Safety Tips from I-Safety
Spotlight Tip of the Week
The risk from bees, wasps and other stinging insects can be a year-round threat. Their activity often peaks in late summer, a prime time for getting stung while on the job or off the clock, doing yard work or having fun.
A well-known aggressive stinging insect is the yellowjacket, a yellow and black wasp resembling a bee, but with a narrower body and no fuzz. Because they often build their nests underground it can be easy to accidentally stumble over their homes, causing them to become agitated. These can be more aggressive than bees and may even sting without being provoked. It is usually a good idea to give yellowjackets plenty of space and try not to leave out food such as sweet liquids that might attract them.
Bees are a more docile stinging insect.
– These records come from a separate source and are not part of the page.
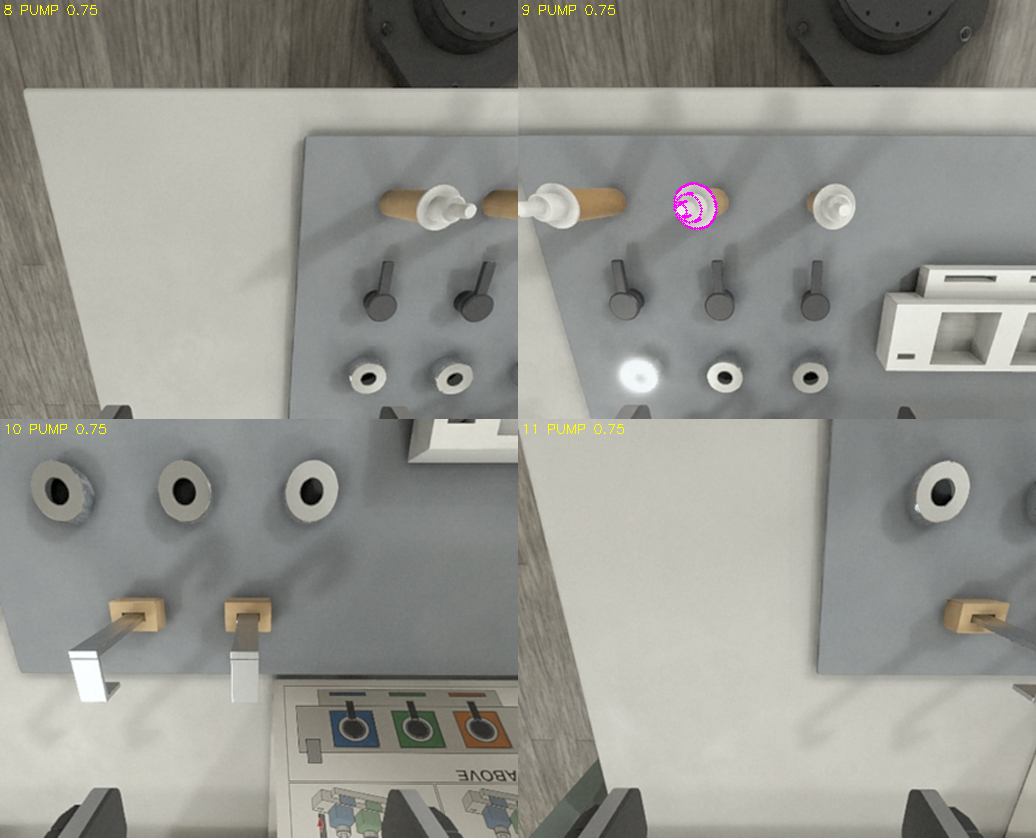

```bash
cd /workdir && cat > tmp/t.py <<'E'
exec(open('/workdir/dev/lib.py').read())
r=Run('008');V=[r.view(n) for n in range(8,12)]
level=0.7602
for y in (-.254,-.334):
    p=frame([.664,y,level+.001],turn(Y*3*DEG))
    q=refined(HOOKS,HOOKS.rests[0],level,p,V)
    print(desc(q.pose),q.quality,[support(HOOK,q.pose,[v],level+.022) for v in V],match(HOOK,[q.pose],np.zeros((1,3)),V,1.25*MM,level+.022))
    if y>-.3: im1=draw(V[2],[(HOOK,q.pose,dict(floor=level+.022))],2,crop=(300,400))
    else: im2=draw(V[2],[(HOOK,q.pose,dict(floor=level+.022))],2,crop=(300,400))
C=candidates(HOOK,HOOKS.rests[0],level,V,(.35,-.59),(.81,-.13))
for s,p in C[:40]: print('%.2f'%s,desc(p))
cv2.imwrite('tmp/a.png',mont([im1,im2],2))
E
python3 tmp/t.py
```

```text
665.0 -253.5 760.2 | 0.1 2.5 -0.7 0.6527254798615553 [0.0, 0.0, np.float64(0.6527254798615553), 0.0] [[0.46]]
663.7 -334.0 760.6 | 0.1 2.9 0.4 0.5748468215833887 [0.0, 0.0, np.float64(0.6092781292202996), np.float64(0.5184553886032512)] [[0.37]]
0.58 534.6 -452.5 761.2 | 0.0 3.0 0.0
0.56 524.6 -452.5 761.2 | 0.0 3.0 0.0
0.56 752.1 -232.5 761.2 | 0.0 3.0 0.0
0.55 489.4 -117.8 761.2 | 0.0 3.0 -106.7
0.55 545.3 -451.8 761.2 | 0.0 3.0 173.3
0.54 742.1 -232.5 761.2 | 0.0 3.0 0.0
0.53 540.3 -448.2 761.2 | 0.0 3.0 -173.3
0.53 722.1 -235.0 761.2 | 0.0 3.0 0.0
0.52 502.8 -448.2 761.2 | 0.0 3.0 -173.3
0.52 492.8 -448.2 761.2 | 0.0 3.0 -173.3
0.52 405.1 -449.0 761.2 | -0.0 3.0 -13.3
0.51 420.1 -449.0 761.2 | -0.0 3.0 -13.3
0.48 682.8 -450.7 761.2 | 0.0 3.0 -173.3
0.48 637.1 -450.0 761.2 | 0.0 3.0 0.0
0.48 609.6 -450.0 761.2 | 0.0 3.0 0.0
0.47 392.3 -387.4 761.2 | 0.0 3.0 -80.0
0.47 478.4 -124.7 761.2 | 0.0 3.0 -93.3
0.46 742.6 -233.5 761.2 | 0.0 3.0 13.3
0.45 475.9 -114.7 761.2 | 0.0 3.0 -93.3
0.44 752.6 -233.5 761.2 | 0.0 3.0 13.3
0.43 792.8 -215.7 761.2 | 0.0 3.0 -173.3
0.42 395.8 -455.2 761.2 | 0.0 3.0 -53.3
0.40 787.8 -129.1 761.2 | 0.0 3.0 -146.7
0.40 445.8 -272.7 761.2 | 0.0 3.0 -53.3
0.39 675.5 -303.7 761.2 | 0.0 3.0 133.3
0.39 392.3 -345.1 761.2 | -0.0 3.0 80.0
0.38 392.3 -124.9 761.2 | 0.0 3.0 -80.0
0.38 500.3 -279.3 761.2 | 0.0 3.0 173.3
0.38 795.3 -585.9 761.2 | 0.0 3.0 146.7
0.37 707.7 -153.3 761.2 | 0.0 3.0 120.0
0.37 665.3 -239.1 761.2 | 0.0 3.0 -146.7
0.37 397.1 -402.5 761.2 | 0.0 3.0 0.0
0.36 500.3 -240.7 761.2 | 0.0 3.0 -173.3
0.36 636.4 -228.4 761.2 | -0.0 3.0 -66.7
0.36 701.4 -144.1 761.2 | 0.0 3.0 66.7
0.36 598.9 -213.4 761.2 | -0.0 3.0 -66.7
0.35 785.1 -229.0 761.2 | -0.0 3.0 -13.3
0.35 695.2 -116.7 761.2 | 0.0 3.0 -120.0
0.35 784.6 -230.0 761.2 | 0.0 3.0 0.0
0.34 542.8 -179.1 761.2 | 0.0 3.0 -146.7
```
These creatures can be identified by their substantial yellow and black bodies, which are covered in fine hairs. While foraging for nectar and pollen, bees are rarely aggressive and usually only sting when provoked. If you leave them alone, they will often return the favor. However, this does not mean that they are completely safe to be around. Bees can become aggressive in defense of their colonies, which may be found in enclosed areas such as crevices around buildings or inside walls or trees.
If you get stung, this first thing to do is to move away from the area calmly. Some insects release pheromones after stinging that can attract more stinging insects, creating a vicious feedback loop. If you are highly allergic to insect stings and bites, it may be necessary to go to a hospital for treatment. However, most people will be able to treat a sting from a bee or wasp at home.
First, it is important to determine whether the stinger is left behind. A honeybee stinger is highly barbed and must be removed from the wound before additional treatment steps can be taken. This can be done by scraping a hard, flat object such as a fingernail or credit card across the sting. In contrast, the stingers of bumblebees and wasps are smoother and these insects are capable of repeated stings without leaving the stinger behind. Once a stinger is no longer evident in the wound, the procedure for treating these stings is the same. Wash the area with plenty of soap and water, then put ice on the site of the wound to reduce swelling. An antihistamine can also be taken to reduce swelling further and help alleviate itching that can accompany insect bites and stings.
If you are allergic to insect stings, it is a good idea to let your co-workers know, especially if you work outdoors and if you carry an epi-pen for this type of emergency. This can help them help you if you do get stung.
Culture of Questioning
Questioning certain practices with safety in mind is an essential attitude to keep you and the rest of the Vandal family safe. Questioning challenges the complacency that grows in familiar situations and drives change. Questioning safety practices, or perhaps a lack thereof, is vital to developing a culture of safety at the University of Idaho. The goal is for everyone to return home at the end of every day just as healthy as when they arrived on campus.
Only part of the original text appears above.